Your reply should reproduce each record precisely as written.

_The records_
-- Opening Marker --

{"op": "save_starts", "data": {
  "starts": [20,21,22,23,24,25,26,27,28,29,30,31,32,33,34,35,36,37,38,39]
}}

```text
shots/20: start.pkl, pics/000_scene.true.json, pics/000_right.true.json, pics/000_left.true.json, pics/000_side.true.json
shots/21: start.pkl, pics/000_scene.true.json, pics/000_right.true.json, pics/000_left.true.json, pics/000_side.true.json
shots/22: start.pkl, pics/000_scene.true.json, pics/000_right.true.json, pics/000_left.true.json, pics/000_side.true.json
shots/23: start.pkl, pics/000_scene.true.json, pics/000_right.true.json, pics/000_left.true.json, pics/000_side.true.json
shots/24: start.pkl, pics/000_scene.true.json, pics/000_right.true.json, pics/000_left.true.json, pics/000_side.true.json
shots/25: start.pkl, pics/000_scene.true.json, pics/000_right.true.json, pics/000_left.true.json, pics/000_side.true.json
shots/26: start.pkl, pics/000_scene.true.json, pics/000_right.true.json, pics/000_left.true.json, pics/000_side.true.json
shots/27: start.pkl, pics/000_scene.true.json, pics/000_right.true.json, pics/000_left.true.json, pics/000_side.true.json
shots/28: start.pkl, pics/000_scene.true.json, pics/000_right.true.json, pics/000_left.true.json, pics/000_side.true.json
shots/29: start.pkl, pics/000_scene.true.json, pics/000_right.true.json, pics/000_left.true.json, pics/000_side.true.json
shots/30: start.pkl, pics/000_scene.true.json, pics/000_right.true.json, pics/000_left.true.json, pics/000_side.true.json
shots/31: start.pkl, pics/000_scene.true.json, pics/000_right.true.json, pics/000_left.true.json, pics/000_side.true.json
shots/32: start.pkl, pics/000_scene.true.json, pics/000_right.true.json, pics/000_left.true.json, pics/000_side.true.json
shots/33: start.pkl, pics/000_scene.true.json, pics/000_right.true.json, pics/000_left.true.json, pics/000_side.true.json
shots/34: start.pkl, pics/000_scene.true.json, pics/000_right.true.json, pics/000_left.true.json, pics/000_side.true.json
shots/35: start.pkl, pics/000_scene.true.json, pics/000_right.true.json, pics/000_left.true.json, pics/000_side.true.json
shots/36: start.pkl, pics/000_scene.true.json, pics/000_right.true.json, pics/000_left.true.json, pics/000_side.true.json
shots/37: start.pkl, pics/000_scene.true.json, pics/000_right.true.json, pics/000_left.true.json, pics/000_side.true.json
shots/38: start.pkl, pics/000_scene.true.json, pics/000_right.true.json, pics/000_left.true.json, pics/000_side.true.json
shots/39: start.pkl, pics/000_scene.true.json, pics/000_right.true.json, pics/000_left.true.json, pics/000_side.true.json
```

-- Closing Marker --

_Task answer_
{"op": "save_starts", "data": {
  "starts": [20,21,22,23,24,25,26,27,28,29,30,31,32,33,34,35,36,37,38,39]
}}

```text
shots/20: start.pkl, pics/000_scene.true.json, pics/000_right.true.json, pics/000_left.true.json, pics/000_side.true.json
shots/21: start.pkl, pics/000_scene.true.json, pics/000_right.true.json, pics/000_left.true.json, pics/000_side.true.json
shots/22: start.pkl, pics/000_scene.true.json, pics/000_right.true.json, pics/000_left.true.json, pics/000_side.true.json
shots/23: start.pkl, pics/000_scene.true.json, pics/000_right.true.json, pics/000_left.true.json, pics/000_side.true.json
shots/24: start.pkl, pics/000_scene.true.json, pics/000_right.true.json, pics/000_left.true.json, pics/000_side.true.json
shots/25: start.pkl, pics/000_scene.true.json, pics/000_right.true.json, pics/000_left.true.json, pics/000_side.true.json
shots/26: start.pkl, pics/000_scene.true.json, pics/000_right.true.json, pics/000_left.true.json, pics/000_side.true.json
shots/27: start.pkl, pics/000_scene.true.json, pics/000_right.true.json, pics/000_left.true.json, pics/000_side.true.json
shots/28: start.pkl, pics/000_scene.true.json, pics/000_right.true.json, pics/000_left.true.json, pics/000_side.true.json
shots/29: start.pkl, pics/000_scene.true.json, pics/000_right.true.json, pics/000_left.true.json, pics/000_side.true.json
shots/30: start.pkl, pics/000_scene.true.json, pics/000_right.true.json, pics/000_left.true.json, pics/000_side.true.json
shots/31: start.pkl, pics/000_scene.true.json, pics/000_right.true.json, pics/000_left.true.json, pics/000_side.true.json
shots/32: start.pkl, pics/000_scene.true.json, pics/000_right.true.json, pics/000_left.true.json, pics/000_side.true.json
shots/33: start.pkl, pics/000_scene.true.json, pics/000_right.true.json, pics/000_left.true.json, pics/000_side.true.json
shots/34: start.pkl, pics/000_scene.true.json, pics/000_right.true.json, pics/000_left.true.json, pics/000_side.true.json
shots/35: start.pkl, pics/000_scene.true.json, pics/000_right.true.json, pics/000_left.true.json, pics/000_side.true.json
shots/36: start.pkl, pics/000_scene.true.json, pics/000_right.true.json, pics/000_left.true.json, pics/000_side.true.json
shots/37: start.pkl, pics/000_scene.true.json, pics/000_right.true.json, pics/000_left.true.json, pics/000_side.true.json
shots/38: start.pkl, pics/000_scene.true.json, pics/000_right.true.json, pics/000_left.true.json, pics/000_side.true.json
shots/39: start.pkl, pics/000_scene.true.json, pics/000_right.true.json, pics/000_left.true.json, pics/000_side.true.json
```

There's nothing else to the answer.